В очередной раз, зайдя внутрь лавки, взгляд его встретил женщину лет 28-ми, необыкновенной красоты. Впрочем, красота, как известно, дело субъективное.
– Добрый день, – учтиво сказал Леонардо, – мне надобно видеть хозяина.
– Мессера Джокондо сейчас нет, – учтиво ответила ему молодая женщина, -но он вот-вот должен приехать с новыми тканями.

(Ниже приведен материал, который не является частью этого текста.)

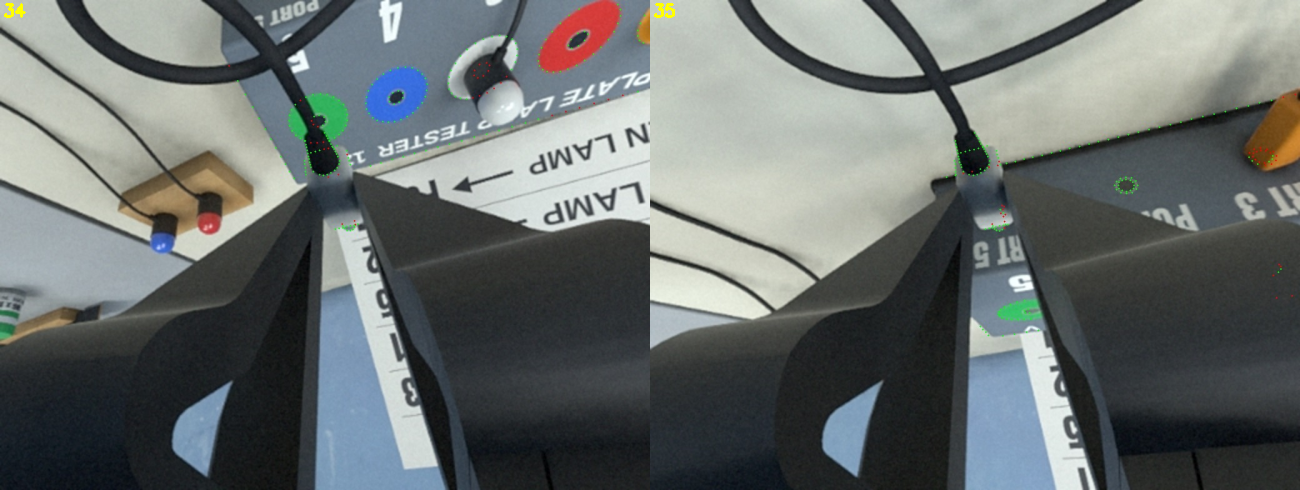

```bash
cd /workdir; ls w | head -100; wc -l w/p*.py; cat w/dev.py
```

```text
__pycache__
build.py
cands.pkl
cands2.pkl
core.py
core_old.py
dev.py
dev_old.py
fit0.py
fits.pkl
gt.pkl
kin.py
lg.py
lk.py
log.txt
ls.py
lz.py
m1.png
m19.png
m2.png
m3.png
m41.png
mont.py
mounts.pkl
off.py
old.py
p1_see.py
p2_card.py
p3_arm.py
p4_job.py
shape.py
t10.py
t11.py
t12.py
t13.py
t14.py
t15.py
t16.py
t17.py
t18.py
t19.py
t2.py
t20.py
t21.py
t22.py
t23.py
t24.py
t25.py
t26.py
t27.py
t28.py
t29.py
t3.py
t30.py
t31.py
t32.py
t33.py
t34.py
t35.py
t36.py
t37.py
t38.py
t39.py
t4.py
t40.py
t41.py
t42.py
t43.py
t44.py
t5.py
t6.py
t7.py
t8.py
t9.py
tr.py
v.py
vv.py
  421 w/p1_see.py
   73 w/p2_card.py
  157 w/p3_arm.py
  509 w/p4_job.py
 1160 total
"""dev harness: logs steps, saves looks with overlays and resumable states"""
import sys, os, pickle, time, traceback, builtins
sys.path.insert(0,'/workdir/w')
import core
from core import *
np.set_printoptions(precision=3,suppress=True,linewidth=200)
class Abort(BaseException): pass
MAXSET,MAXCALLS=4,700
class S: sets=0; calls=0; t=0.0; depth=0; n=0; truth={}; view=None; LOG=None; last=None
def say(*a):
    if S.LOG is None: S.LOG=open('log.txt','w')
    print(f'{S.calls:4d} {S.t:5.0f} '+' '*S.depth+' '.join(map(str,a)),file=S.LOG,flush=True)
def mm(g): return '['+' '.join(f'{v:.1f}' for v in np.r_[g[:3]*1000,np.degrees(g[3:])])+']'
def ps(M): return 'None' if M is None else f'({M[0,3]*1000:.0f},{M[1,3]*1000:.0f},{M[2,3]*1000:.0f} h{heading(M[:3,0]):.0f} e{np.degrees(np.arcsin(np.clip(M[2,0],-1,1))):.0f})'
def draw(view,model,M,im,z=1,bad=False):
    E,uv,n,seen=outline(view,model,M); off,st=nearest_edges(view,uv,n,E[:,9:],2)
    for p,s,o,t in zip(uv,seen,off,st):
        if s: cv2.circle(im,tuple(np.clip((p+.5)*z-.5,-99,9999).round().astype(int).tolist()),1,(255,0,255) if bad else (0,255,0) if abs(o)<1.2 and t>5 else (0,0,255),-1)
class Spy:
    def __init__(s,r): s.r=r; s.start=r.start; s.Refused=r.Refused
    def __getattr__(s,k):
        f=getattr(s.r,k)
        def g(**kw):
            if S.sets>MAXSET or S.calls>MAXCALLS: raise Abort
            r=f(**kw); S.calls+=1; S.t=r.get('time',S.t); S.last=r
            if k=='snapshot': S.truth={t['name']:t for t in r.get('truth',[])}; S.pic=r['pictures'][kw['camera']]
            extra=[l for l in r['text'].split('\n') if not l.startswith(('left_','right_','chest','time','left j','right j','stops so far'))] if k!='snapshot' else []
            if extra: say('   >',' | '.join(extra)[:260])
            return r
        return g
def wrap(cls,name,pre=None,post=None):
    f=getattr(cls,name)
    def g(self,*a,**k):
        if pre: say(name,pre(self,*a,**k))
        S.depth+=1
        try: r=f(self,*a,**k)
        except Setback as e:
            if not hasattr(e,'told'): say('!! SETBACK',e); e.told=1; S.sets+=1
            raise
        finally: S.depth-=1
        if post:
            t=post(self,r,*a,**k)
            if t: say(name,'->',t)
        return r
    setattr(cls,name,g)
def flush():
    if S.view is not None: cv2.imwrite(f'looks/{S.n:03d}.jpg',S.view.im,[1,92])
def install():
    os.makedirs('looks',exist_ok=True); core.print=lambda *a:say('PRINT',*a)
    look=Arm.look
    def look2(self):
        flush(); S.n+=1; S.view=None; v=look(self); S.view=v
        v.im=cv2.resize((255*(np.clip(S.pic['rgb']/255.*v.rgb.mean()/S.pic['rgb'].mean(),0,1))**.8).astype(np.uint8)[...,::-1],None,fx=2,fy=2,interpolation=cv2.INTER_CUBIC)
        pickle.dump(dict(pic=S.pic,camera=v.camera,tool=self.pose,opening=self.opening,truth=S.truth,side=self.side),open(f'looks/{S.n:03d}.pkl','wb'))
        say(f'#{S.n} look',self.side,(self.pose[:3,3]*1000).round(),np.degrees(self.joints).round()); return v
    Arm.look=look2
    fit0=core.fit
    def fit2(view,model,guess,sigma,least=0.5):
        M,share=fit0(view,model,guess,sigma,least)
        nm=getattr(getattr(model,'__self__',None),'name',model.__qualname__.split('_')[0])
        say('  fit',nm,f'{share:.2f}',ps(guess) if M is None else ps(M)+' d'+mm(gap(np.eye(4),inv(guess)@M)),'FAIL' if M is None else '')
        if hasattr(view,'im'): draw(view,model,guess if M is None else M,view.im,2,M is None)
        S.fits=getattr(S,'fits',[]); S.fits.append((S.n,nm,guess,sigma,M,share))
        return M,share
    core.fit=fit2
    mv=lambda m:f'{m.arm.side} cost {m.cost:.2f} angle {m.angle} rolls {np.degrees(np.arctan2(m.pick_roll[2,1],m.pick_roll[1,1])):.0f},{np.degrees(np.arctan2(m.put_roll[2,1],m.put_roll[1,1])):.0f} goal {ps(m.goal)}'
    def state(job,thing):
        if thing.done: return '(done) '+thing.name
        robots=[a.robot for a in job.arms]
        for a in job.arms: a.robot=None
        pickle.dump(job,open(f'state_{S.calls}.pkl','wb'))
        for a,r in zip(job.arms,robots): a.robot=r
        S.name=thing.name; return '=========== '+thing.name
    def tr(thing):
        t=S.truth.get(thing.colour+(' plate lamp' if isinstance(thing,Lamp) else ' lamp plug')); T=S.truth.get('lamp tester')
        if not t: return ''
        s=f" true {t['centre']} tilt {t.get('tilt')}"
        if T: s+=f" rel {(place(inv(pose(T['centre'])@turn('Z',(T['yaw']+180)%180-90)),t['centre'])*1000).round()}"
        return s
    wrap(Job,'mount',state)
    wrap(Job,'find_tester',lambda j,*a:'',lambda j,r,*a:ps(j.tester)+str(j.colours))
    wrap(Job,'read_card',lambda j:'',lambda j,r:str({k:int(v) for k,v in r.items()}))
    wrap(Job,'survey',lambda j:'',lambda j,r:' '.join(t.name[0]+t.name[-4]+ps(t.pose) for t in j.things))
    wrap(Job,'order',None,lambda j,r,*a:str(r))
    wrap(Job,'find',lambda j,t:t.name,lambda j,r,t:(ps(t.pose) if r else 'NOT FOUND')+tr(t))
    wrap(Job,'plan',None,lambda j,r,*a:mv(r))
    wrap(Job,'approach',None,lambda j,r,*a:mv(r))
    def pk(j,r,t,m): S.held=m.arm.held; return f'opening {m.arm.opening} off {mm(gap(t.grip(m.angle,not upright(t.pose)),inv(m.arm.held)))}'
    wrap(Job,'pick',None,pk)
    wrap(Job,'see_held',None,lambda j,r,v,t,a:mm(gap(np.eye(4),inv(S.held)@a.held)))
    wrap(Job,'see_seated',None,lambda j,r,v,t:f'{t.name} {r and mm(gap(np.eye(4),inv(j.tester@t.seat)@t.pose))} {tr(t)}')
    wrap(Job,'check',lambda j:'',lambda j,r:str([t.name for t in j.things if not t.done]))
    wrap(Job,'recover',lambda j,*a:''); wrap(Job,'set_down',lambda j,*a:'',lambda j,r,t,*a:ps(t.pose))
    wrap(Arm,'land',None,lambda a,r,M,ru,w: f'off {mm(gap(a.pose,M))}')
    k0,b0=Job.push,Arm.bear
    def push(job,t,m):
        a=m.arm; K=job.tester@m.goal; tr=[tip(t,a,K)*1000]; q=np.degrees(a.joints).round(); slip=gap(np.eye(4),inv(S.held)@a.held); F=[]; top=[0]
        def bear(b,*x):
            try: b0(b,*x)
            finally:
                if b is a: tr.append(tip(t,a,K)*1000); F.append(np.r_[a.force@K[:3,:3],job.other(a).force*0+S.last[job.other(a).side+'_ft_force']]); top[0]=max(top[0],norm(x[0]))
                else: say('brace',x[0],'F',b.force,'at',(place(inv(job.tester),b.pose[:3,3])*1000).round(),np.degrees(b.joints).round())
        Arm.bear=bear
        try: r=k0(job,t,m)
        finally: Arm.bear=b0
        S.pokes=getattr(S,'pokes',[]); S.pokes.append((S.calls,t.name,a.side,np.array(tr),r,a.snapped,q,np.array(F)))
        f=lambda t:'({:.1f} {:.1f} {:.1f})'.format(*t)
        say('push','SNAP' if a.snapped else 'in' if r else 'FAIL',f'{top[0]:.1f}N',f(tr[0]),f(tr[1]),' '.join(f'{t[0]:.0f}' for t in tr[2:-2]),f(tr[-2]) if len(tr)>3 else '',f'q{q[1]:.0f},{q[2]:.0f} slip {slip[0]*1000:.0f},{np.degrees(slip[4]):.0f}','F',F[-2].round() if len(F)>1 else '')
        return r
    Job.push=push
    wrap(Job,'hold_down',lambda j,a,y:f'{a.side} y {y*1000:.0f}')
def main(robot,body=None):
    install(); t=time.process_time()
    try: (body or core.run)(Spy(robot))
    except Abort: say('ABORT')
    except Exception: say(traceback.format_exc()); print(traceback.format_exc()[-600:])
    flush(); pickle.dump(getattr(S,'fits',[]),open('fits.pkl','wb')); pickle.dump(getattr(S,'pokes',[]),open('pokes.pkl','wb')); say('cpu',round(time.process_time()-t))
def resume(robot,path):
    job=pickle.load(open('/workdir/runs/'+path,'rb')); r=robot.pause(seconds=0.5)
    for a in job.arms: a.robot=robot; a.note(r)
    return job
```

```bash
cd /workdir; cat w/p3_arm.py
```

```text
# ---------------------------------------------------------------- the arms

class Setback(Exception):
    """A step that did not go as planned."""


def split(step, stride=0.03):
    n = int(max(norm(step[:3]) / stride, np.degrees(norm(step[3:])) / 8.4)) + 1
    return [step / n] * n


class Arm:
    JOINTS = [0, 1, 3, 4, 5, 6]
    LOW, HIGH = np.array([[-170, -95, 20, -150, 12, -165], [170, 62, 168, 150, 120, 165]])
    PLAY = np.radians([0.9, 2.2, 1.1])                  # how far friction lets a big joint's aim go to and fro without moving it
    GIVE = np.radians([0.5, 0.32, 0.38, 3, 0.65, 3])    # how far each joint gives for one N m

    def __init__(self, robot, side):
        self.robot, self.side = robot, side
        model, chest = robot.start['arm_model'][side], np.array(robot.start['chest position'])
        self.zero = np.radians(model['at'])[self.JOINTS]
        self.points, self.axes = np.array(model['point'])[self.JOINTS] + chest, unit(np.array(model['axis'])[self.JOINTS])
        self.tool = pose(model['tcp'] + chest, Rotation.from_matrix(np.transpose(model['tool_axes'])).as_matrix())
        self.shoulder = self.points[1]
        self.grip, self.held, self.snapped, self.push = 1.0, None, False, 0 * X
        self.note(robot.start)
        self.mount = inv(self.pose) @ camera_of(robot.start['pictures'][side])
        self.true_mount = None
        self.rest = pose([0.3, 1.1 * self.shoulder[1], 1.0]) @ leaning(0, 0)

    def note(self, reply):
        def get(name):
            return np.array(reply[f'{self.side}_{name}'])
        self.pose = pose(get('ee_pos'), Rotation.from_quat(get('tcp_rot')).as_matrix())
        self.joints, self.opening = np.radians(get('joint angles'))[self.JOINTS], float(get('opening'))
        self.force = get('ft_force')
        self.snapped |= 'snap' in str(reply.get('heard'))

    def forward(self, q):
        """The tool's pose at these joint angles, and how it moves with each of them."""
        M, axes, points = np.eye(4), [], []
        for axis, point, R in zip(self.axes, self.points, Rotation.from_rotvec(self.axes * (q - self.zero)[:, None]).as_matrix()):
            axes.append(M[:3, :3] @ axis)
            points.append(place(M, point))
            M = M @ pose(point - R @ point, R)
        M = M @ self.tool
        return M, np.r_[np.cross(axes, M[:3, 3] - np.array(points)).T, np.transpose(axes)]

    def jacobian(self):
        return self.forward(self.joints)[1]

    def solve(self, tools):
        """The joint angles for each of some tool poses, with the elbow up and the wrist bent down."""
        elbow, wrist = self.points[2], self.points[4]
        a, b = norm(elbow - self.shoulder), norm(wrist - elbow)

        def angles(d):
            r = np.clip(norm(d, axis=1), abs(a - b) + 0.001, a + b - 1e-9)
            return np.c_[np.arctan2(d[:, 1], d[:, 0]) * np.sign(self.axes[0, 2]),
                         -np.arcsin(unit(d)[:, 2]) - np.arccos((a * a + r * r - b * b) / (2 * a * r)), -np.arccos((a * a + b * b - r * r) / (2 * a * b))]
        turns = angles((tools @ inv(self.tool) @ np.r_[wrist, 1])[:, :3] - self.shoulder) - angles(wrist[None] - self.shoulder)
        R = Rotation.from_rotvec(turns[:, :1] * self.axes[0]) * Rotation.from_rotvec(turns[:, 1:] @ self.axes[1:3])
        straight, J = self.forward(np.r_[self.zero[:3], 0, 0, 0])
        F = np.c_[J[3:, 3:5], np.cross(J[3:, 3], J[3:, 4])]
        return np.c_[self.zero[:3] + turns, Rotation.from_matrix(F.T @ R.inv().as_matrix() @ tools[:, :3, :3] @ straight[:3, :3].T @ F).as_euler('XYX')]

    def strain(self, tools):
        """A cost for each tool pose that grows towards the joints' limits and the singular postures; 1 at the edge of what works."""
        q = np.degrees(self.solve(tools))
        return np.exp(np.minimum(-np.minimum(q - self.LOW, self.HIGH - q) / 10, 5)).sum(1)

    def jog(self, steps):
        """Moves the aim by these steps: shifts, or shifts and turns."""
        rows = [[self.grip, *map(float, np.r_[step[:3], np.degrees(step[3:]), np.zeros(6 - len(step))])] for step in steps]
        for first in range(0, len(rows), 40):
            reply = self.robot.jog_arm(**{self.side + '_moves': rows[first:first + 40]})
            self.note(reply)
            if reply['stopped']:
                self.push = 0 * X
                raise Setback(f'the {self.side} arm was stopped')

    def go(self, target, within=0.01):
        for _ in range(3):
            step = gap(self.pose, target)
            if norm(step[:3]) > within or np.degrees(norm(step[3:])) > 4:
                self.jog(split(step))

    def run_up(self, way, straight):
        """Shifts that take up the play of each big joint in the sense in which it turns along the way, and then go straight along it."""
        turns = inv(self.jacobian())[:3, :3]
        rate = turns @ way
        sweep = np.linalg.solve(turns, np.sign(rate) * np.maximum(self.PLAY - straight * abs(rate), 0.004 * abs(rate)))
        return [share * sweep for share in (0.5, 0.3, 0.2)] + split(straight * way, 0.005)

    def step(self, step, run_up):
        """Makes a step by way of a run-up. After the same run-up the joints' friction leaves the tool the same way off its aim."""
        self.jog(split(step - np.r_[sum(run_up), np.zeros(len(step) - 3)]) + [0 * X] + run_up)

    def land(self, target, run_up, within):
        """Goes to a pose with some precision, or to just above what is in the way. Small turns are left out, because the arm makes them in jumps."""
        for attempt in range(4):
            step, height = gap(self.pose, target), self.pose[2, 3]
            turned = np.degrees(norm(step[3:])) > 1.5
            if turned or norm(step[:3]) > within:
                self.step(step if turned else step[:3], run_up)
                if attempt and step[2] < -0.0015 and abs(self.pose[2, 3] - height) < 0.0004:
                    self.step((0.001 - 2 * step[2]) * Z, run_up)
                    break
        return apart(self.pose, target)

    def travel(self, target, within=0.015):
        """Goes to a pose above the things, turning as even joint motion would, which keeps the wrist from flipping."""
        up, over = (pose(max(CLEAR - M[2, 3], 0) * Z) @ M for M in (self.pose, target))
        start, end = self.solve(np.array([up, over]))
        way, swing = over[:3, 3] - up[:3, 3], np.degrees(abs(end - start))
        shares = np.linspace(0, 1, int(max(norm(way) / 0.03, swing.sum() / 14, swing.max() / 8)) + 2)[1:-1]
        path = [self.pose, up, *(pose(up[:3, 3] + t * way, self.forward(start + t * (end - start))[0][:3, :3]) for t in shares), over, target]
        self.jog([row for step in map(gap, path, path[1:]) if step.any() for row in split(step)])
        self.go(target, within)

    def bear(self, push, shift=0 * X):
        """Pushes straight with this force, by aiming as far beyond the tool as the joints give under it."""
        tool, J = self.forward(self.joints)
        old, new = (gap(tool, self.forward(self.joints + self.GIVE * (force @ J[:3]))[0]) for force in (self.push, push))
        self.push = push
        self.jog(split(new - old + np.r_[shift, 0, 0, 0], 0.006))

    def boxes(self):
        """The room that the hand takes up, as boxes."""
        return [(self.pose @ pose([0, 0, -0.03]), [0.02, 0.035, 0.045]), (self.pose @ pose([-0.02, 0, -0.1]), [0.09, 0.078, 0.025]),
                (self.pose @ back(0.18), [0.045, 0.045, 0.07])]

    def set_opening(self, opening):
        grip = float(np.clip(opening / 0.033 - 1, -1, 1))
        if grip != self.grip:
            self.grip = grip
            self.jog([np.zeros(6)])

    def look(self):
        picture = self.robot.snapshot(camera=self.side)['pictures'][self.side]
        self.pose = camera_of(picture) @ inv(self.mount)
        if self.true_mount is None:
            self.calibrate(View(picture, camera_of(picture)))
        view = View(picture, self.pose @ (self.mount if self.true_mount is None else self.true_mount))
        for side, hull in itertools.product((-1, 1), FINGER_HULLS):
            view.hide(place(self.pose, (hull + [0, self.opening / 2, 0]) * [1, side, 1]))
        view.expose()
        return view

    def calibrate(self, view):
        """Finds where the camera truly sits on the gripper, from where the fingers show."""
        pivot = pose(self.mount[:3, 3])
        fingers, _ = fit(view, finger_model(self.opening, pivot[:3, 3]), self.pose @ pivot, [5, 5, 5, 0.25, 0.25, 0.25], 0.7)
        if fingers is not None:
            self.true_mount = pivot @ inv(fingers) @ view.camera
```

Она была в красивом платье, на рукаве которого был вышит рисунок в виде цветка граната. А декольте, вырезы которого были спереди и на спинке платья, говорило об отменном вкусе ее хозяйки и подчеркивало длину ее шеи. Что-то такое необъяснимо знакомое, почти родное, было в ее внешности.
– Альбиера, – пронеслось в голове у художника. -Пресвятая Дева, какое поразительное сходство! – Женщина действительно напоминала ему Альбиеру, его мачеху, что была так добра к нему, заменив в детстве мать. Но кто она, эта таинственная особа? Не иначе как дочь мессера Джокондо?
– А я вас знаю. Вы – маэстро Леонардо! Перед вашим талантом склоняются все головы Фьоренцы! Что же вас привело к нам?
– Я, коли вам известно, донна… – он запнулся, не зная ее имени…
– Лиза Герардини… – представилась она.
– Синьорина Герардини… – повторил Леонардо.